Now, I have similar evidence, the kind that Henke disparages, for the Alexander coins being coined in honour of and perhaps also on the orders of the Alexander who was born to the Kingdom of Macedon and who Conquered the Empire of Persia. I am however considering what the coins would tell us without such texts, and the answer is "someone or something at the time of the coining referred to as Alexander existed."
How could a “something” order the minting of coins and then carry out that order?
A club could have a chairman, and a deity could have a temple and a priest.
How could “someone or something at the time of the coining referred to as Alexander” afford to mint all of those coins, have the power to do it, and have so much influence that those coins would be widely used from India to Greece and Egypt if he wasn’t a powerful and wealthy leader?

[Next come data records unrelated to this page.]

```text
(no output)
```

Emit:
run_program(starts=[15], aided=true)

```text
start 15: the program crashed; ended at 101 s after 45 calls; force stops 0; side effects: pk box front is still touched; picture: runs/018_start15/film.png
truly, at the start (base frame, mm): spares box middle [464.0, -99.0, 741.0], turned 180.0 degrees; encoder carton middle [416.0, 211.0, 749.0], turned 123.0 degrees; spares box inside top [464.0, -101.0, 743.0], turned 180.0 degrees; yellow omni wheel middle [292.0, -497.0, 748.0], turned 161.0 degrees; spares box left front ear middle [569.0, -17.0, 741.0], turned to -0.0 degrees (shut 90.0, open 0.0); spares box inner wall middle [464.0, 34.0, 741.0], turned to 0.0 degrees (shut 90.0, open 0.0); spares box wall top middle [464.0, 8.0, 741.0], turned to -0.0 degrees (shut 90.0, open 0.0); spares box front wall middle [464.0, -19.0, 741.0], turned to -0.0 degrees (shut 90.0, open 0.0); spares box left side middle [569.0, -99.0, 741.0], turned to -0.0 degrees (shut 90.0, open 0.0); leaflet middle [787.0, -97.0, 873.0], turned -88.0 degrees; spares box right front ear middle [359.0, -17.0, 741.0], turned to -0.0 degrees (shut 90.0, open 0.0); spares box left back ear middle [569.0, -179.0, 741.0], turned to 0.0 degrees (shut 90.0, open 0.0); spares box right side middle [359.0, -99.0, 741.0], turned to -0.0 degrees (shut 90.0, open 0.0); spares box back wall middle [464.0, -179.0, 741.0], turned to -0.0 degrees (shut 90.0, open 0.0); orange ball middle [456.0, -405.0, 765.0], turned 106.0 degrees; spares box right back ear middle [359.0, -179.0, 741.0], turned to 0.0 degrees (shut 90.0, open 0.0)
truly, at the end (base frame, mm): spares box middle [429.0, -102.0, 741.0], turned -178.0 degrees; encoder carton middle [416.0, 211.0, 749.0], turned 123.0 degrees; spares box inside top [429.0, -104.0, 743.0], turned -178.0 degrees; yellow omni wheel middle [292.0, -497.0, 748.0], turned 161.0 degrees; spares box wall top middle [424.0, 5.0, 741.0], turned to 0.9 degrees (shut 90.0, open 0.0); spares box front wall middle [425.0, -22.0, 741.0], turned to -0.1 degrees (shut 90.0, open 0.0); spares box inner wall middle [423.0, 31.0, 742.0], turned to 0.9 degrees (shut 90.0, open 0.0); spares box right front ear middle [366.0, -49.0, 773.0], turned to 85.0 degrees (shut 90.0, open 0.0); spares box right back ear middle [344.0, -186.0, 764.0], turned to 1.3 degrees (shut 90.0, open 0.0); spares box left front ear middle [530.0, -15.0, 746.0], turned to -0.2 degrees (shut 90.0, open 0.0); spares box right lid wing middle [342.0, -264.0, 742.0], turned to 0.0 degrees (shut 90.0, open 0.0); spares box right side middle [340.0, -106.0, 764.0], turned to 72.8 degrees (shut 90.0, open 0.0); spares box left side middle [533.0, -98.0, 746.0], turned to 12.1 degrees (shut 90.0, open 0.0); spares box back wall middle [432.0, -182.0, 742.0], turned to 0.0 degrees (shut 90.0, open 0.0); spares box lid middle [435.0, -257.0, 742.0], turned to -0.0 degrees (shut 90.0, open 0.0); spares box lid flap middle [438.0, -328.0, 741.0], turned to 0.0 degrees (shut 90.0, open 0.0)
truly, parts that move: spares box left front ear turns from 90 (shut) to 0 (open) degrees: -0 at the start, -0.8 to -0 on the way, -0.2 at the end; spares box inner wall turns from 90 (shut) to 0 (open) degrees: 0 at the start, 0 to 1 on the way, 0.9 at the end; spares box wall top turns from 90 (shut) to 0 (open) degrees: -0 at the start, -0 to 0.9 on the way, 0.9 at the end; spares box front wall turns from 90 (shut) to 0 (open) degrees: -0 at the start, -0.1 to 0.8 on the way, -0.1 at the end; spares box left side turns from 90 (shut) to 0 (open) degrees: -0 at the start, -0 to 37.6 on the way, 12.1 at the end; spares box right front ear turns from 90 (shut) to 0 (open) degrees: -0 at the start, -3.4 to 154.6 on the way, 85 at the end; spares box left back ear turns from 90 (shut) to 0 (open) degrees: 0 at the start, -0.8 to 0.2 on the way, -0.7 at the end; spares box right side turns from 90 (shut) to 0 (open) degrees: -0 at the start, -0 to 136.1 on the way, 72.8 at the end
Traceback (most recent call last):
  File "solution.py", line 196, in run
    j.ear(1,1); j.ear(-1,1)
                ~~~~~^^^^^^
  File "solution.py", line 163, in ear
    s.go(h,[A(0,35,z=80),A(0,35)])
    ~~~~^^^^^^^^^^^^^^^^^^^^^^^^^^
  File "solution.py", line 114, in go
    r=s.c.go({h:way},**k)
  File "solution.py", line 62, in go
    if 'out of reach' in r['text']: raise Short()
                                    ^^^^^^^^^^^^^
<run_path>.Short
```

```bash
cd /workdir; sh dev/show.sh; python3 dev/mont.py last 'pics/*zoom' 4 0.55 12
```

It could have been a kind of common currency, by mutual agreement. Like the Euro currency. As you may know, neither Napoleon, nor Hitler introduced this, the politicians who did may have been more humane, but they were also, very certainly, more humdrum, and individually less powerful.
Again, all of the archeological evidence must be examined together – the Alexandros coins, the Egyptian temple inscriptions, the Bactrian documents, etc. – and not just the five ancient histories to confirm the existence of Alexander the Great.
Why? First, we did know the carreere of Alexander by the authors before the archaeological evidence, and second, the archaeological evidence is certainly compatible with it but cannot give the details thereof.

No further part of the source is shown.